Unsterblichkeit – mal anders

Beim Schreiben des letzten Blogposts kam mir gerade in den Sinn, wie ICH Unsterblickeit definiere und hoffe diese – laut meiner Definition – auch für eine Weile zu erreichen. Eine Weile reicht, muss nicht für endlos lange Zeit sein, will ja nicht gierig sein

Meine Definition:

So lange an uns gedacht wird, leben wir weiter: In den Erinnerungen der Menschen denen wir nah waren (oder die uns hassten .. ).

Ich habe ein paar Menschen, die in meinem Kopf weiterleben, auch nach vielen Jahren. Ich denke an sie in besonderen Situationen. An Torsten habe ich z.B. sehr intensiv beim letzten Saga-Konzert gedacht. Wir mochten beide die Musik sehr – und ich fand es schade, dass er es nicht miterleben kann. Auch meine Oma ist öfter (naja, nicht täglich, aber immerhin) noch in meinen Gedanken, auch wenn sie schon vor 20 Jahren verstarb.

Verdammtes Wetter

Naja, ich will das mal relativieren: Ich beschwere mich nicht wirklich. Generell weiss ich das sommerliche Wetter, dass derzeit statisch über Norddeutschland hängt, sehr wohl zu schätzen. Natürlich habe ich auch Mitleid mit den Süddeutschen, die entweder Gefahr laufen zu ertrinken, oder aber dass ihnen der Himmel in Form von taubeneigrossen Hagelkörnern auf den Kopf fällt.

Nur kann der liebe Petrus die Temperatur nicht bei ca. 25° und einer Luftfeuchtigkeit von unter 30% festnageln? Oder er soll bitte meinem Kreislauf und meiner Motivation mitteilen, dass auch bei 30° kein Grund besteht abzuschlaffen. Tut doch nicht not.

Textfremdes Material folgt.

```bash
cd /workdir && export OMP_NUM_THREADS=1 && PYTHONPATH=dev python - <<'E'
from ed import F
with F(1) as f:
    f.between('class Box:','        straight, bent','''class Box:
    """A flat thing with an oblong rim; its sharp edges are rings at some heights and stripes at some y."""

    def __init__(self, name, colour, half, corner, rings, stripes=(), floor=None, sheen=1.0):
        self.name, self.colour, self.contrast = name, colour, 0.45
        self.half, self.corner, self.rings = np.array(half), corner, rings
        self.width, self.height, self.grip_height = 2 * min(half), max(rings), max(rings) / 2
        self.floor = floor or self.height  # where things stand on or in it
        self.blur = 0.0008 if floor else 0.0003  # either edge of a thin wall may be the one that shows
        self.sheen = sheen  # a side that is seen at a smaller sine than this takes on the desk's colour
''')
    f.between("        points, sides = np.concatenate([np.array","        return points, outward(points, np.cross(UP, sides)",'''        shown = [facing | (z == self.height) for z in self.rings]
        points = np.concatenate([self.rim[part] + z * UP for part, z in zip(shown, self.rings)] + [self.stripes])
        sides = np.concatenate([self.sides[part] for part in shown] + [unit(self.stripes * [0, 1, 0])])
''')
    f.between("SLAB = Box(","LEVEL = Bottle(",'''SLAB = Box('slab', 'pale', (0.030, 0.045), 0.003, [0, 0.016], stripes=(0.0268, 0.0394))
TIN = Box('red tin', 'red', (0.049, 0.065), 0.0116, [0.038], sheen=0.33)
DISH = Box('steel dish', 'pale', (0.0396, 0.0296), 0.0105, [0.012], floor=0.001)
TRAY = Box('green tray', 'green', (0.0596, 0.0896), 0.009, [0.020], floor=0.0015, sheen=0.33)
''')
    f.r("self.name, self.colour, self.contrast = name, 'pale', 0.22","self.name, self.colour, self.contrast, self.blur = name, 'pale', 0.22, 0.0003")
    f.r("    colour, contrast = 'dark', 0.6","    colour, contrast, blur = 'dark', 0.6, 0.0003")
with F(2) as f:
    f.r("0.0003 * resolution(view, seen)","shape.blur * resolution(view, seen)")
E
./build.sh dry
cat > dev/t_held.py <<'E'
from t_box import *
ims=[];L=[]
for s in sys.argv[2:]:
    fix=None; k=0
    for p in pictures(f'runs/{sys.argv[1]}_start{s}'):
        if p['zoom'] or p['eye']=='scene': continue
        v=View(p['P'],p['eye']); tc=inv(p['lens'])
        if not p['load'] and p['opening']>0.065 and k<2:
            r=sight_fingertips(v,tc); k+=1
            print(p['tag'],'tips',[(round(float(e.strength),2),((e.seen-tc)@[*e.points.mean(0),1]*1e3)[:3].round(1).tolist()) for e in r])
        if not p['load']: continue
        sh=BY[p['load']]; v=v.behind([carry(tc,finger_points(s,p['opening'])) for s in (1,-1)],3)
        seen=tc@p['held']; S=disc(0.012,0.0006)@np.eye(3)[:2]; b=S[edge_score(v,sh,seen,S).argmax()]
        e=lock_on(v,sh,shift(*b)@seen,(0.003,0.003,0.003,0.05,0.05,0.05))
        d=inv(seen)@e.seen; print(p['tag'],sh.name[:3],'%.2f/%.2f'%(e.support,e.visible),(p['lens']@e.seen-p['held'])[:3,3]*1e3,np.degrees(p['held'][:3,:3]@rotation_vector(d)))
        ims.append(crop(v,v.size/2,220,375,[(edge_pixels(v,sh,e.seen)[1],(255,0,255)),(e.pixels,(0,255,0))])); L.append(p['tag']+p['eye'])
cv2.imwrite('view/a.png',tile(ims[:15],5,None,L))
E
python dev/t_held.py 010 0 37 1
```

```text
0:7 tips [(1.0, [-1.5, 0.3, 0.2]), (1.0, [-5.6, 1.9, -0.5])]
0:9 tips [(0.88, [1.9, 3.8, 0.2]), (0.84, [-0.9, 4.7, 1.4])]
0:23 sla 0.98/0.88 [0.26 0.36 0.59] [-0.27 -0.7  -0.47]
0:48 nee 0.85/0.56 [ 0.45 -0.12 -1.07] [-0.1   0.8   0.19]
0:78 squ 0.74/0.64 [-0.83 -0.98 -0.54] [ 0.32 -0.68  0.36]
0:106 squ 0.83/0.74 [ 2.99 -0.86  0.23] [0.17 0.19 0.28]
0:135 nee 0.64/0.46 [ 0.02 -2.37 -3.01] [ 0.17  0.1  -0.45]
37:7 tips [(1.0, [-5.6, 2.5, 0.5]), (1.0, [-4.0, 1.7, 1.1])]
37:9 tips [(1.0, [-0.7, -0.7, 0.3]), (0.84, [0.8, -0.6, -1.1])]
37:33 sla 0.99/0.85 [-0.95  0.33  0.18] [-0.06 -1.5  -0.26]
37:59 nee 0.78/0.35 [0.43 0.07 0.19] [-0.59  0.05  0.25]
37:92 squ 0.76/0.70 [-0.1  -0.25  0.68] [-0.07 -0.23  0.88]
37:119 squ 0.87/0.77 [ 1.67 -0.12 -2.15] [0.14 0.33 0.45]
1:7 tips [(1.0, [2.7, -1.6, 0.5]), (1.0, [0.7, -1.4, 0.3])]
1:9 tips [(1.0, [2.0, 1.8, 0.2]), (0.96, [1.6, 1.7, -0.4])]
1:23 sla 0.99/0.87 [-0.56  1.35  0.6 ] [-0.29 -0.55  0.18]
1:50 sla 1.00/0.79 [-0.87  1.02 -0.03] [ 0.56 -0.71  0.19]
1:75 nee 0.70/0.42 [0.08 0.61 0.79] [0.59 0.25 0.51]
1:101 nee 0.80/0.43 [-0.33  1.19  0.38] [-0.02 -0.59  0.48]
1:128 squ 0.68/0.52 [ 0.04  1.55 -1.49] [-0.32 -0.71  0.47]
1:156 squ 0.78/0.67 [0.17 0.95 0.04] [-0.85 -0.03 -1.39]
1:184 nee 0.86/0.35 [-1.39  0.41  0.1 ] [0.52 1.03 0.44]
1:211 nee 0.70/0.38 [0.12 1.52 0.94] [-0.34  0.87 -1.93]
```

Ach ja. lieber Petrus: Du musst nun nicht aufgrund meines Postings sofort auf Sturm über Hamburg umschalten. Ich weiss, genörgelt und gejammert wird immer, nie sind wir Menschen zufrieden, egal was Du machst. Aber sag mal: Ein gesundes Mittelmass ist dir fremd, alter Übertreiber – oder?

Viel Spass noch da oben und sollest Du meine Oma oder Torsten sehen, grüße sie beide von mir – ich denke noch oft an sie.